Expanding this equation, we get:

30 + 10x + 12x + 4x² - 30 = 25

Simplifying the equation, we have:

4x² + 22x - 25 = 0

This is a quadratic equation in the form of ax² + bx + c = 0, where a = 4, b = 22, and c = -25. The presence of the x² term confirms that a quadratic model is the appropriate choice for this problem. This equation accurately captures the relationship between the border width and the total area, reflecting the non-linear increase in area as the border width increases.

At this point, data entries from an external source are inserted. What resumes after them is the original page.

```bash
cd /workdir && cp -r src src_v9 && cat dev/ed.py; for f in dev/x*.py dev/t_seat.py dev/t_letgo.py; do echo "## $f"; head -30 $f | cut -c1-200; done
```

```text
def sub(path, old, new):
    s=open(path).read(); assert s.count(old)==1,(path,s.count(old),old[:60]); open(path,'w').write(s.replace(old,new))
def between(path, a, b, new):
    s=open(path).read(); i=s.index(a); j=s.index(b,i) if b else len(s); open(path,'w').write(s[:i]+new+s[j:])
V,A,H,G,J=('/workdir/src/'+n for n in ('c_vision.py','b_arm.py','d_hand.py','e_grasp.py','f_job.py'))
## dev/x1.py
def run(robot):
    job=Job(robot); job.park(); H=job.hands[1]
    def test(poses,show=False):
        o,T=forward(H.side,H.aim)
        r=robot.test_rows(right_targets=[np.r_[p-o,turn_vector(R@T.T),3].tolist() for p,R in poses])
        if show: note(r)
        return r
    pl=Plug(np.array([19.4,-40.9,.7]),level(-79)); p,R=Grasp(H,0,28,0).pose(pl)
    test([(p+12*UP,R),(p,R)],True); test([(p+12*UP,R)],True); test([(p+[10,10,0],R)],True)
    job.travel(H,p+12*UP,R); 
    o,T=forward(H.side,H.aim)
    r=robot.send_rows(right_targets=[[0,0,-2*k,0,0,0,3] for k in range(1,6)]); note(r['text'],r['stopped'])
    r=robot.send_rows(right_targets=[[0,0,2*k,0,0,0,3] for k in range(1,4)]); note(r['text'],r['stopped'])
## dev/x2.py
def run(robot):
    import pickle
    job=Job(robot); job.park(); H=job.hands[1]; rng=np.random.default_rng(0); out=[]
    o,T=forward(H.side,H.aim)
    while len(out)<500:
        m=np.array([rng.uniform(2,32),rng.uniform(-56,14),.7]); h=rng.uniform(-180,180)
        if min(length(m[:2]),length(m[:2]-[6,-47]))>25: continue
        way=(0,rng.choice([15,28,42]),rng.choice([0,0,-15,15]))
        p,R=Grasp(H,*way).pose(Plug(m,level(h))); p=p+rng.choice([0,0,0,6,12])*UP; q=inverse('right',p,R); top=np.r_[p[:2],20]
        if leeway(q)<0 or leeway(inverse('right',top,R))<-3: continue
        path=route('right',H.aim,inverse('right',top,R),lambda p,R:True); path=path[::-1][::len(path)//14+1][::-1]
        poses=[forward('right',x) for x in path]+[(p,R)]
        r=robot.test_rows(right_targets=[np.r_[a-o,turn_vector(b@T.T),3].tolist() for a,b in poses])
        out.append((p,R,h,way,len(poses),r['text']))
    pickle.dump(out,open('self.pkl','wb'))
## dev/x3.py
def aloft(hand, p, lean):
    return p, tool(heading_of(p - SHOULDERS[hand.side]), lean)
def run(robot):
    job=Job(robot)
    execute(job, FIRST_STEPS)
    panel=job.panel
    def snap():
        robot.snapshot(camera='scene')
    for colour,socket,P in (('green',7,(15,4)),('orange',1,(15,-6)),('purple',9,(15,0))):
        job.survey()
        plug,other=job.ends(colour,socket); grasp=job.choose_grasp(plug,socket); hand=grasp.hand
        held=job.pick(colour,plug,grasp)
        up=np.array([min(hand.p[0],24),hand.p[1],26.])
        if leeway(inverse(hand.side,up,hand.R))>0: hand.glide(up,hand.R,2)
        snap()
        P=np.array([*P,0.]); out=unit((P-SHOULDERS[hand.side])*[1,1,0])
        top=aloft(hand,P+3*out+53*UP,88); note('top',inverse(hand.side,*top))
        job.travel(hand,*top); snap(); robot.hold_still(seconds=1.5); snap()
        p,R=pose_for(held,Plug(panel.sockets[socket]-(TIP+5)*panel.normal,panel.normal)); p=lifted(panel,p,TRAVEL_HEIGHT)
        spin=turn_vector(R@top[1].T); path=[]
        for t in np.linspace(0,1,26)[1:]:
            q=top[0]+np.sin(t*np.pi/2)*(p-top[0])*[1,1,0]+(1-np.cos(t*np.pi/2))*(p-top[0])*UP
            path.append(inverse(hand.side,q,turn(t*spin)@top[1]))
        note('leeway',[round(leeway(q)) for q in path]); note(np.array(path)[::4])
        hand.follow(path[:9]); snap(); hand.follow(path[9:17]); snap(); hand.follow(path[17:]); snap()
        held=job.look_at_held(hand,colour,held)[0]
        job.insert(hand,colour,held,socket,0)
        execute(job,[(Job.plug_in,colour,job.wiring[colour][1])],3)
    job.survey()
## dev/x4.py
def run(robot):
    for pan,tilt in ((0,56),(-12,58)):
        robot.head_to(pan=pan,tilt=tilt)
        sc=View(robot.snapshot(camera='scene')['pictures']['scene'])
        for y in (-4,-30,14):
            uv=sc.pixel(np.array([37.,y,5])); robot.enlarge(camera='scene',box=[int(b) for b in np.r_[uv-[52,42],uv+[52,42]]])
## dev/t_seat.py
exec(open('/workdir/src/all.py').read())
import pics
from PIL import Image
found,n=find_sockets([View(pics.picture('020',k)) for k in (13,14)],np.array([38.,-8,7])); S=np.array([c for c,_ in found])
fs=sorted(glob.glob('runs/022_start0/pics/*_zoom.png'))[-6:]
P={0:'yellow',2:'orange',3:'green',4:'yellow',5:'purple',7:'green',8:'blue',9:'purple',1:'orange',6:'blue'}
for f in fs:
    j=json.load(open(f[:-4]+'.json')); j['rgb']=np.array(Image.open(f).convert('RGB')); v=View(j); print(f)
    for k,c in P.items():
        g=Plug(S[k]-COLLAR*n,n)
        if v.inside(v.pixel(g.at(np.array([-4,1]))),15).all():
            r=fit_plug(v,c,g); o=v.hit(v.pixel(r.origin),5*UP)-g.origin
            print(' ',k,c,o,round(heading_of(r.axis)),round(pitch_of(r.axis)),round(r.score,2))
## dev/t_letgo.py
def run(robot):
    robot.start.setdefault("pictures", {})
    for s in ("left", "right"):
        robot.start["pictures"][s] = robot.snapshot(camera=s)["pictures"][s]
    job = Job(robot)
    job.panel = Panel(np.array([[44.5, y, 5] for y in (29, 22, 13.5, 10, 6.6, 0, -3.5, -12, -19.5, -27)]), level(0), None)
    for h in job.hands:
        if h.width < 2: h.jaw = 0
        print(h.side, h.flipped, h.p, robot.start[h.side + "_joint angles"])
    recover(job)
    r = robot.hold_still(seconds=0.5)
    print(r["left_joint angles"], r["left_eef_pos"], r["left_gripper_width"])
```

The quadratic equation can be solved using the quadratic formula or by factoring (if possible) to find the values of x, which represent the width of the border. The solutions to this equation will give us the width of the border that adds 25 square feet to the quilt's area. The quadratic nature of the relationship arises from the fact that the border increases the dimensions in two directions, both length and width, leading to a squared term in the area calculation. To further illustrate the suitability of the quadratic model, consider how the area of a picture frame is calculated; the frame adds to both dimensions, resulting in a similar quadratic relationship between the frame width and the total area. The quadratic model accurately reflects the geometric changes caused by the border, making it the perfect tool for solving this problem.

Conclusion

In summary, a quadratic model is the most appropriate for finding the width of the border around the quilt. This is because the area added by the border creates a non-linear relationship due to its extension in two dimensions, which is accurately represented by a quadratic equation. The equation 4x² + 22x - 25 = 0 effectively models the relationship between the border width and the additional area, providing a clear pathway to solving for the unknown border width. By understanding the characteristics of different mathematical models, we can effectively tackle geometric problems and gain deeper insights into the relationships between variables. Therefore, when dealing with area changes involving two-dimensional extensions, quadratic models often provide the most accurate and intuitive solutions.